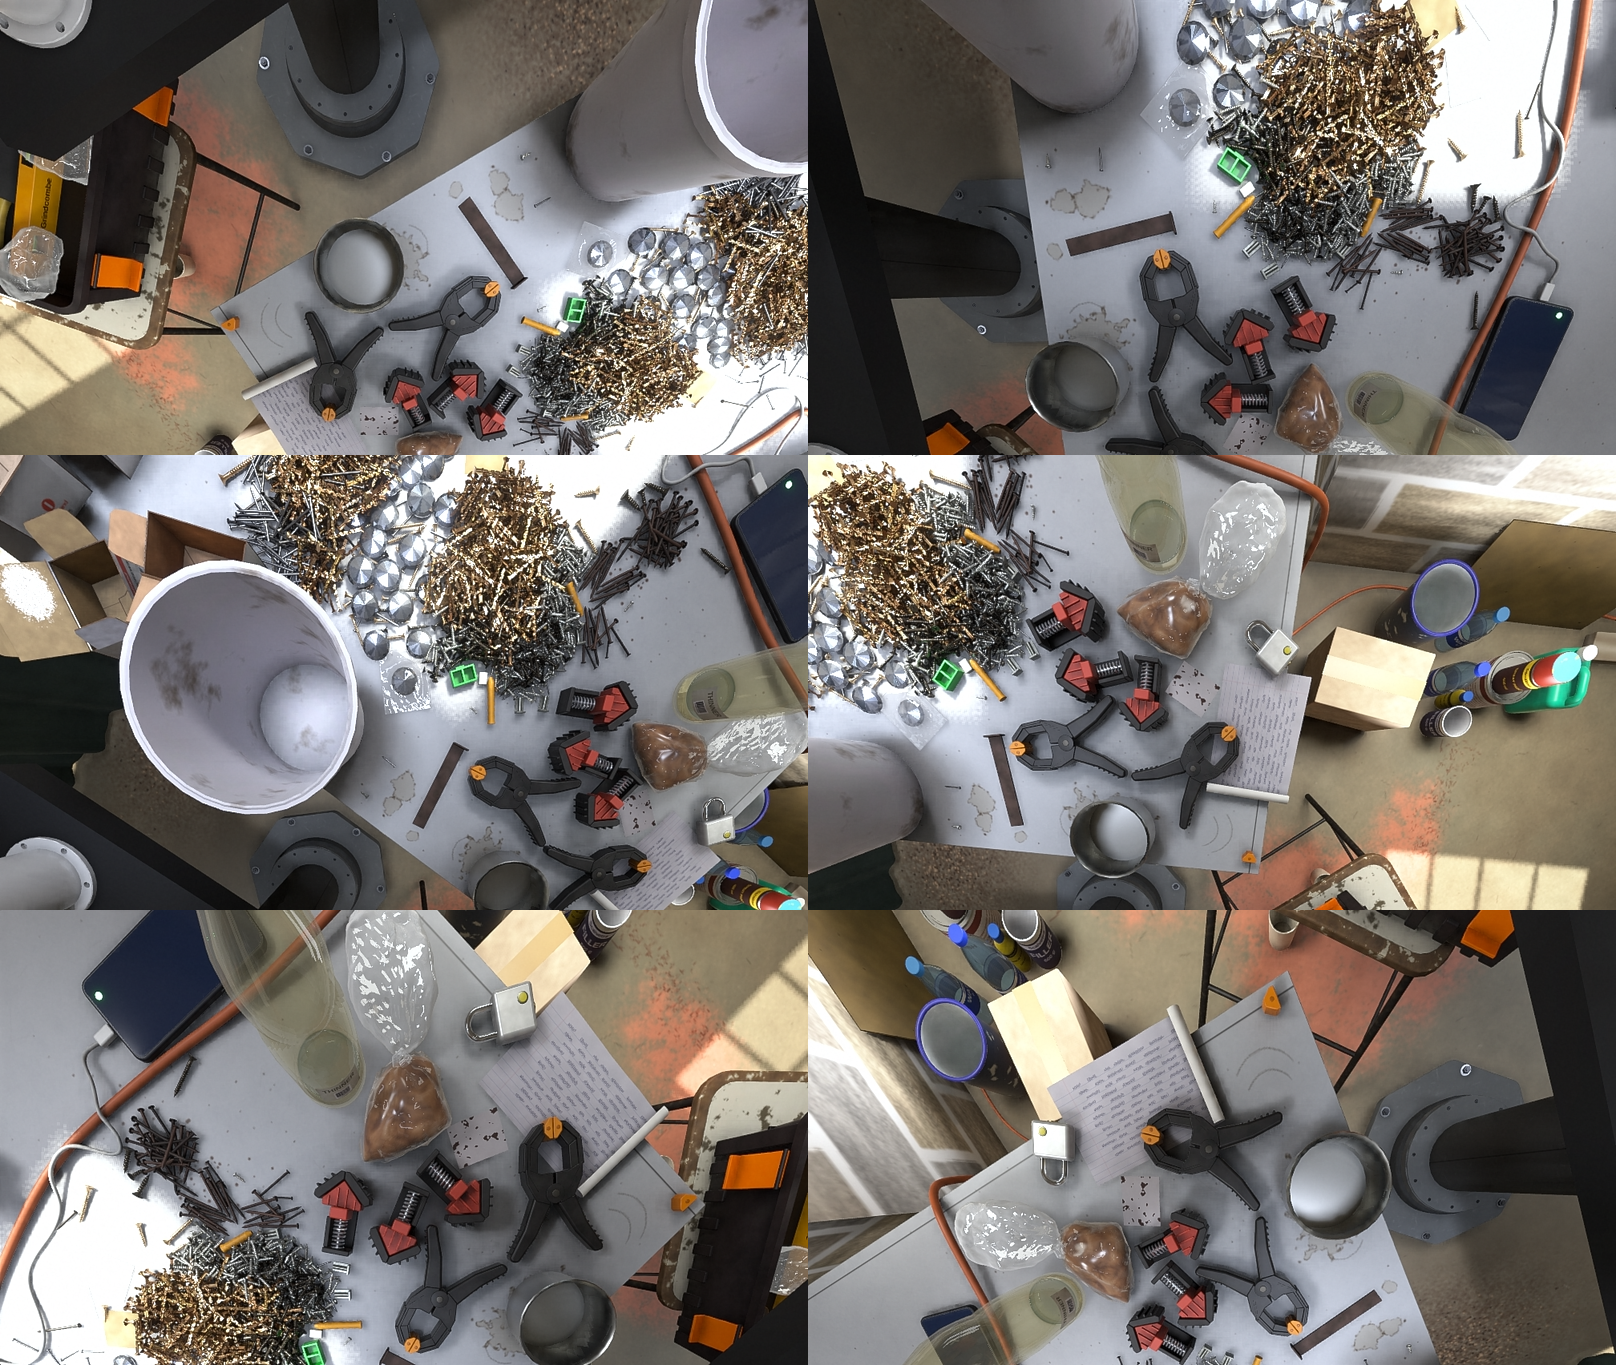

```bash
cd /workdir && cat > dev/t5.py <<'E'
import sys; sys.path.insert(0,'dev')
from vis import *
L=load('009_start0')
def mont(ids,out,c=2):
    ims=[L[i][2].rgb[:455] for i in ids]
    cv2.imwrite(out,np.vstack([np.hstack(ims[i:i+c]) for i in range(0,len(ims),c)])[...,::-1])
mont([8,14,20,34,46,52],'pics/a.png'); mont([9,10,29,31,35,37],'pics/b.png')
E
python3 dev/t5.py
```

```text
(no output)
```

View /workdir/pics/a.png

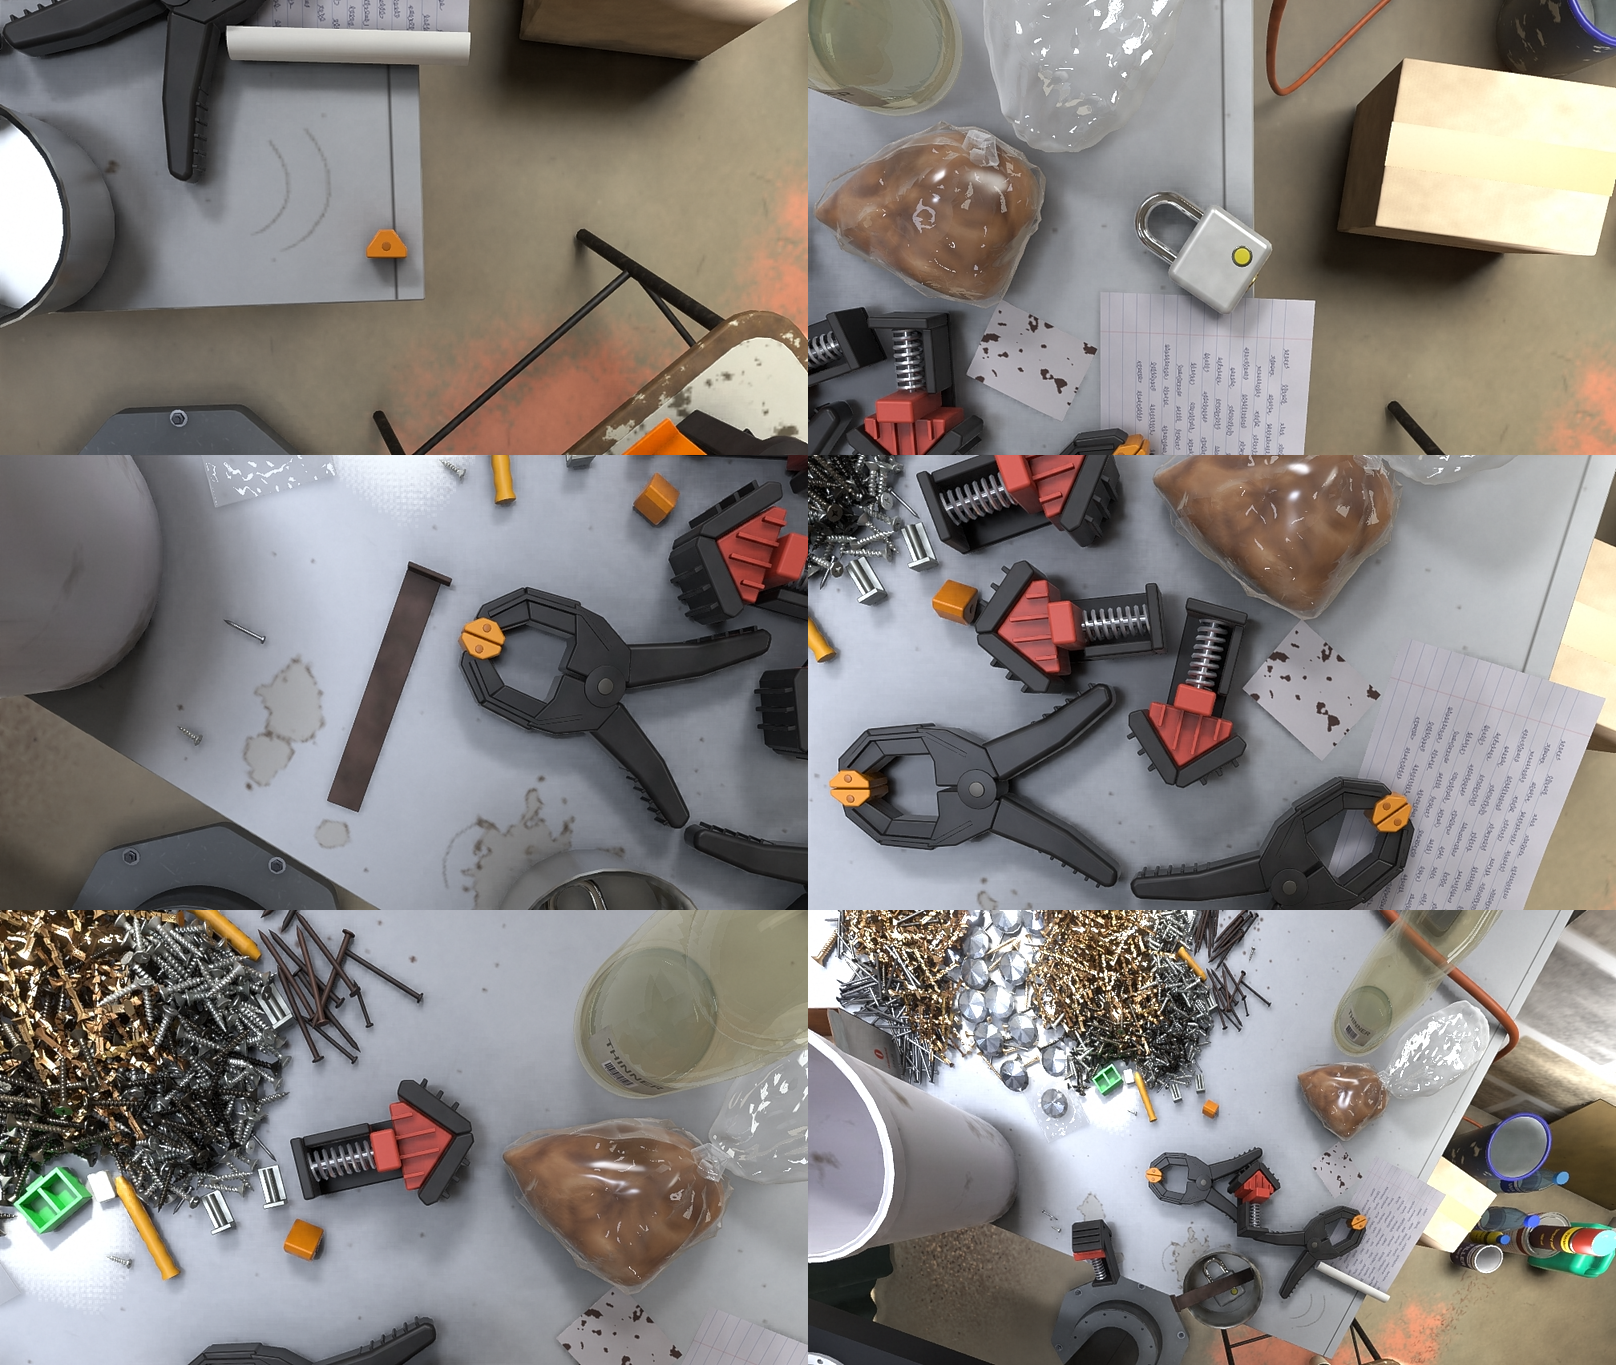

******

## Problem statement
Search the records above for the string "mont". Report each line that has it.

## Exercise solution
def mont(ids,out,c=2):
mont([8,14,20,34,46,52],'pics/a.png'); mont([9,10,29,31,35,37],'pics/b.png')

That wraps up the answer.